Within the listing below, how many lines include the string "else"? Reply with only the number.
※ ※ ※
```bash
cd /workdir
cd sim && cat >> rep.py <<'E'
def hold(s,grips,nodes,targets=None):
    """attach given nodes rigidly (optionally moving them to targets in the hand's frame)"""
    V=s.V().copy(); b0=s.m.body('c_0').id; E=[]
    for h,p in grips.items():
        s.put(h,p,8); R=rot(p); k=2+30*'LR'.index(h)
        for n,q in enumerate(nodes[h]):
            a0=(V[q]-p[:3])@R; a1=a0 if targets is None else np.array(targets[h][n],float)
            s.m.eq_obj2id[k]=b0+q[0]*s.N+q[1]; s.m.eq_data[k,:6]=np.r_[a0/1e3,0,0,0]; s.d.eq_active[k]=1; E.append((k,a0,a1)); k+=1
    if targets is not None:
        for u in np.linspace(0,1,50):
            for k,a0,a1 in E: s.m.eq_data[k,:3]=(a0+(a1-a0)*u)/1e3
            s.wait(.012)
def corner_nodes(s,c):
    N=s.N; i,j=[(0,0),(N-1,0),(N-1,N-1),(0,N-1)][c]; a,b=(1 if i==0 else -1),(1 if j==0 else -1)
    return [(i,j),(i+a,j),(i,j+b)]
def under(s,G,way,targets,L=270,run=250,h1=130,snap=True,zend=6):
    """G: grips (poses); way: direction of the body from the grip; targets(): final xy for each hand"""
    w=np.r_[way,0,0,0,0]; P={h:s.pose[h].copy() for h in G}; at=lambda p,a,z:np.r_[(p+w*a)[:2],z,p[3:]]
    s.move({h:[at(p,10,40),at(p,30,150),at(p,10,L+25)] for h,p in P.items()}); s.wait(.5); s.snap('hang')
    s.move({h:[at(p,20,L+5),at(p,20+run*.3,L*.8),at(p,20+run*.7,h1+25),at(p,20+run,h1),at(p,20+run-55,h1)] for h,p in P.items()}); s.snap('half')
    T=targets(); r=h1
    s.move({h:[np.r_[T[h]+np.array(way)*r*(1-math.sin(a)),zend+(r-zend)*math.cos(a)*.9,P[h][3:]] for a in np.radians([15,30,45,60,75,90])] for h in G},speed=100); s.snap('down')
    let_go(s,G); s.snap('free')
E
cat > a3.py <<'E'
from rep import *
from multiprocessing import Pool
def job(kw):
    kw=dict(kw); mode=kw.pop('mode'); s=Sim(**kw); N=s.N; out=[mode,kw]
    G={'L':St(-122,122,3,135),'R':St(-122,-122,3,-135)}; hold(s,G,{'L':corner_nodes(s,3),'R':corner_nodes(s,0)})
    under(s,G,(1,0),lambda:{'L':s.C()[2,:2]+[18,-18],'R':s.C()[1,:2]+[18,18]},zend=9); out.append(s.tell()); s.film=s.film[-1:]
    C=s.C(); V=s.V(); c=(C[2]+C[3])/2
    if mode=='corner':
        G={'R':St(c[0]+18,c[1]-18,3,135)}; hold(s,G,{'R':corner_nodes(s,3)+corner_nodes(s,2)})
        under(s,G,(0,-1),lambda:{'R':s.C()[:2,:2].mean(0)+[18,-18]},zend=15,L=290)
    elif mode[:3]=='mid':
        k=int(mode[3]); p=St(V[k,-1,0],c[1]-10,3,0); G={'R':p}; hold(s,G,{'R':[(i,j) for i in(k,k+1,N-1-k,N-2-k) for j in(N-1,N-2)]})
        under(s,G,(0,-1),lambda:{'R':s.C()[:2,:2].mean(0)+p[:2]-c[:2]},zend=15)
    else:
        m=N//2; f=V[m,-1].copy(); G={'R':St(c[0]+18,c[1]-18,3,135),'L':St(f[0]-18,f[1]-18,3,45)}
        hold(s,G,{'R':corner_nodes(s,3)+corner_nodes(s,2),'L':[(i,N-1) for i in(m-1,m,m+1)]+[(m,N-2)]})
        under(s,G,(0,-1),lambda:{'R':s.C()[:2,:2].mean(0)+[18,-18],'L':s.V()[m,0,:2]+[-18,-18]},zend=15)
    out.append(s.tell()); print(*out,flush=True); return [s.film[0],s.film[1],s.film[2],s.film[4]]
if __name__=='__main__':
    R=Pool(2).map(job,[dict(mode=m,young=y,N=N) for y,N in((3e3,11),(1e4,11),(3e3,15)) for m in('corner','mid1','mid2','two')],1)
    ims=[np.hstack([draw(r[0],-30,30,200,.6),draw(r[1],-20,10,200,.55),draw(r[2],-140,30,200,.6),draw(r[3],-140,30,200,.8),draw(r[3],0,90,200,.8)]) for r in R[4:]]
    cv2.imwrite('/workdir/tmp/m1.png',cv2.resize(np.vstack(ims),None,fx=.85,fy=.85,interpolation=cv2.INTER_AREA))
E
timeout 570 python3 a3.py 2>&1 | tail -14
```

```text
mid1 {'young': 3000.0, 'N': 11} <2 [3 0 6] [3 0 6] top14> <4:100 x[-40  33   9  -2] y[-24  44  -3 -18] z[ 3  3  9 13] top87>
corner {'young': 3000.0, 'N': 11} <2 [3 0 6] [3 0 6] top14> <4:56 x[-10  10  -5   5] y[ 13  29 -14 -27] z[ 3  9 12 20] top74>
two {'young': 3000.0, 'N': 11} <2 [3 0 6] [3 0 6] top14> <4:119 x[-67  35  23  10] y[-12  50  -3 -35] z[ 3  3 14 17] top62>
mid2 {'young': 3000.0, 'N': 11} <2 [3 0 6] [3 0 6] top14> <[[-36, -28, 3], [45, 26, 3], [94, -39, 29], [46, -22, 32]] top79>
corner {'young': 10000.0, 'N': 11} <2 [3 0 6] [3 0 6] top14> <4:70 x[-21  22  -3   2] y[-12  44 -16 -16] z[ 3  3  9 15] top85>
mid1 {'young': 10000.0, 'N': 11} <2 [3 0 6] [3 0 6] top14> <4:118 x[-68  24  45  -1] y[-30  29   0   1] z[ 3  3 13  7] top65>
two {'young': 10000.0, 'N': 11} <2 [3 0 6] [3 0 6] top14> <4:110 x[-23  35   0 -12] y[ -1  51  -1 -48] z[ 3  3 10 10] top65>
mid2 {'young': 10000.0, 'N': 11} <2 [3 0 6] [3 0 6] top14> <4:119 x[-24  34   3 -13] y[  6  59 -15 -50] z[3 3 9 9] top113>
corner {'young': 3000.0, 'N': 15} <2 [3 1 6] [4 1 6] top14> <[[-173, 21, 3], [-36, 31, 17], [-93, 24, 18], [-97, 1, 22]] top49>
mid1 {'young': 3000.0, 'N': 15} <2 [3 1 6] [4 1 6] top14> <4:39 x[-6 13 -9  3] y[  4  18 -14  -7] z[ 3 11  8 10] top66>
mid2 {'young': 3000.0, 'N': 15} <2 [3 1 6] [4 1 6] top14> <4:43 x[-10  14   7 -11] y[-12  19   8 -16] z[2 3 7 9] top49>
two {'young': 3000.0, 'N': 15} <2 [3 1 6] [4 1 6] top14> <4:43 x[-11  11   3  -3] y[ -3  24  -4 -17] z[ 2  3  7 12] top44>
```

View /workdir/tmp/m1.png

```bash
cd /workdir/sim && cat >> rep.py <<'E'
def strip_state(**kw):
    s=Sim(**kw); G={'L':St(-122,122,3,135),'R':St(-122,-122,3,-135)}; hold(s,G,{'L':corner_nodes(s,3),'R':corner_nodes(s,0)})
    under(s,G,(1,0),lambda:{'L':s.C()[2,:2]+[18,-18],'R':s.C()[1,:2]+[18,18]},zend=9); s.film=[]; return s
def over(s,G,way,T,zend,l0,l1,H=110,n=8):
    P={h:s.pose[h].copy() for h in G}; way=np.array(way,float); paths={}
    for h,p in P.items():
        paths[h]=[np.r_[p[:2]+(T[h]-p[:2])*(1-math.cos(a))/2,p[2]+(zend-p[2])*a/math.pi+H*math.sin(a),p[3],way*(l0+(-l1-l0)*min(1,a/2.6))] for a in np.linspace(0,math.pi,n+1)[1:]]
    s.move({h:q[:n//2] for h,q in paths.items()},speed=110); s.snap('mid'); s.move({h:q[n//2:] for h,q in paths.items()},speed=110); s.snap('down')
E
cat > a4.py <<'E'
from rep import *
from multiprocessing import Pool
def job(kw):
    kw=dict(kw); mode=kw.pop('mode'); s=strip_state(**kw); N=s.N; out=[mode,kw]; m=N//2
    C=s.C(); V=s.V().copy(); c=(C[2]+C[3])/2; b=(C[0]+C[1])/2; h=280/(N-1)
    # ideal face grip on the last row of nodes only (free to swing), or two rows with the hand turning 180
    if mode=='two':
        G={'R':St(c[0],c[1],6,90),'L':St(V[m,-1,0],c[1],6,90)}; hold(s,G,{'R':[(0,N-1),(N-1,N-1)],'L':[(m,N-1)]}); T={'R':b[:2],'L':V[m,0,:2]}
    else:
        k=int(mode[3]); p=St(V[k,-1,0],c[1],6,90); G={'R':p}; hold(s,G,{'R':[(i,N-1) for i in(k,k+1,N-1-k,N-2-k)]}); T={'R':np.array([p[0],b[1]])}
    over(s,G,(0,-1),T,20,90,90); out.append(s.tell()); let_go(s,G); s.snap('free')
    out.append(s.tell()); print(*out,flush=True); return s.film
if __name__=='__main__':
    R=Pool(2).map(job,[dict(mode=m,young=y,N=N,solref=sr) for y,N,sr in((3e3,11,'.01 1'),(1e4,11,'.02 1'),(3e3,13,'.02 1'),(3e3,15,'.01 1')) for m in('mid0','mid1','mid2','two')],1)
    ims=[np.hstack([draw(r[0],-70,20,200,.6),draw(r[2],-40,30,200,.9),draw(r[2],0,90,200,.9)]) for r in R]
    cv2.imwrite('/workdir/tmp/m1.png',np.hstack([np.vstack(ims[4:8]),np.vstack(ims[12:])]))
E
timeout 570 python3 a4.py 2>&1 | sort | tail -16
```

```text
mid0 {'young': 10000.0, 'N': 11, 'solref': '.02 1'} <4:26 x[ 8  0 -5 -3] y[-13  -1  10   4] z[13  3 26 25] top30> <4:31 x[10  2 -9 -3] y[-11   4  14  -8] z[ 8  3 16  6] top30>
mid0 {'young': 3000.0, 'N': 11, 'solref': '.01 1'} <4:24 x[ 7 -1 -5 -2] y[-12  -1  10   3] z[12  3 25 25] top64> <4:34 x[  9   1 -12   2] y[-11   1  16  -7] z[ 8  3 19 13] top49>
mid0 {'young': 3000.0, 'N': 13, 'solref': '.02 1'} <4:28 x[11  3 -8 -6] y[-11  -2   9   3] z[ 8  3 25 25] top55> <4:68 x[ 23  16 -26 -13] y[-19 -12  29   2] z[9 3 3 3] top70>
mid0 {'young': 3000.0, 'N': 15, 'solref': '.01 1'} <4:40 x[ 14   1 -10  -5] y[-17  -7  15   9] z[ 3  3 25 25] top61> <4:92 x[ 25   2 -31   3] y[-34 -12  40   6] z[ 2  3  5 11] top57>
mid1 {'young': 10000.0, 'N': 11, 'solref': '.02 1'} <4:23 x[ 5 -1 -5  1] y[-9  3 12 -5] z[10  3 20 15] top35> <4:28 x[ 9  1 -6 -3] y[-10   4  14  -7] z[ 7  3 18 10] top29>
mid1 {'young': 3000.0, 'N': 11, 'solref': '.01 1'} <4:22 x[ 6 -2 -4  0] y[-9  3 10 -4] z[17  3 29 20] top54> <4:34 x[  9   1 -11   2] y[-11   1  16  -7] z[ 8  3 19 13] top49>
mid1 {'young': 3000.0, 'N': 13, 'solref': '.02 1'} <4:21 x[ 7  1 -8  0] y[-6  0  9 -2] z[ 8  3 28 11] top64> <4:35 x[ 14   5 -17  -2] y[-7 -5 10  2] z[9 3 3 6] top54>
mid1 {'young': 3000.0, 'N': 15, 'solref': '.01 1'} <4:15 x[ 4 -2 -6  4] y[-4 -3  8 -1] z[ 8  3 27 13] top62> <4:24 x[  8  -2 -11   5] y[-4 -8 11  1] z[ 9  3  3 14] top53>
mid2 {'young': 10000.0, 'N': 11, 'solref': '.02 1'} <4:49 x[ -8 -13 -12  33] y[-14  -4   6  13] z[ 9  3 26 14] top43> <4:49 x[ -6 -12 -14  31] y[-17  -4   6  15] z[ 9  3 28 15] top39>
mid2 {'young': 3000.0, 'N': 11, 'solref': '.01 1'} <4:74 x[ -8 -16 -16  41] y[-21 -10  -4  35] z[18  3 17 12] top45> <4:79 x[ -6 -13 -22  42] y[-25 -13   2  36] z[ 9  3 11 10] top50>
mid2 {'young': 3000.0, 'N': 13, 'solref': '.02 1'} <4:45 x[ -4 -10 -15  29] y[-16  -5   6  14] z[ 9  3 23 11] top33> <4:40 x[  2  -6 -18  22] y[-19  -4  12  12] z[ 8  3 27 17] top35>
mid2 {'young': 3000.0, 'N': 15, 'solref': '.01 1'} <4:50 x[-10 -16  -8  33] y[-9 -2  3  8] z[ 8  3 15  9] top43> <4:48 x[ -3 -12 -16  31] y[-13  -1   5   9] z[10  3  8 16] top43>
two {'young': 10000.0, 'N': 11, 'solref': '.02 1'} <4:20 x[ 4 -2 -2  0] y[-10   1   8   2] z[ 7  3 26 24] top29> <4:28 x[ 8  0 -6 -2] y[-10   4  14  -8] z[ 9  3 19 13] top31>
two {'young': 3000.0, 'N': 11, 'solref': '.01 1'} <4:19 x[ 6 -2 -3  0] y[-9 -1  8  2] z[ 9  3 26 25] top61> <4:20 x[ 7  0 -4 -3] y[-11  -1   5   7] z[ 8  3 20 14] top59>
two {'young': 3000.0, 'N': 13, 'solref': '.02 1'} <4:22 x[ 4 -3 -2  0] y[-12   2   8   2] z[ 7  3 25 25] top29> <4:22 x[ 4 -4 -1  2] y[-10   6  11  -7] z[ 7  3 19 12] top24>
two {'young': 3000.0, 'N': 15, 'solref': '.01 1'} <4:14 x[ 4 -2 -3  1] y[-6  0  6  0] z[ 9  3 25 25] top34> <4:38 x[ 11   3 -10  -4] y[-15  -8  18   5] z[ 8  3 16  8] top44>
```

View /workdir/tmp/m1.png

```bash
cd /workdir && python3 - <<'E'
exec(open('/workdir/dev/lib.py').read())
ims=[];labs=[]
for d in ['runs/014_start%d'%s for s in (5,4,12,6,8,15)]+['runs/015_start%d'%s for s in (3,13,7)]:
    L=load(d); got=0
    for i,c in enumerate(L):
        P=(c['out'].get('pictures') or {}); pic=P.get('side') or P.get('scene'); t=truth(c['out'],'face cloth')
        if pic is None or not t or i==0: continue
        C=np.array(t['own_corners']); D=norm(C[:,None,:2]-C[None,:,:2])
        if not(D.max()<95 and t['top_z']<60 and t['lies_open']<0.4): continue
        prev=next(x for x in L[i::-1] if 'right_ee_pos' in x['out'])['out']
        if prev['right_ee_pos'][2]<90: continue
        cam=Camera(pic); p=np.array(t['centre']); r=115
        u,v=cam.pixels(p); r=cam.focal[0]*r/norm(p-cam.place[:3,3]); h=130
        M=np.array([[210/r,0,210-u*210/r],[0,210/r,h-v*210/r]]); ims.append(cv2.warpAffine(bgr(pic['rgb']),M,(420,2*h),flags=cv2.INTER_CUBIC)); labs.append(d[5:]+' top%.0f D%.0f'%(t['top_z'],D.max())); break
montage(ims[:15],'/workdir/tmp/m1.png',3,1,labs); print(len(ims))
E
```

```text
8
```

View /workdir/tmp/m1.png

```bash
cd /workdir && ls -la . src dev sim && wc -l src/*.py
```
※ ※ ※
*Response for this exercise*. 4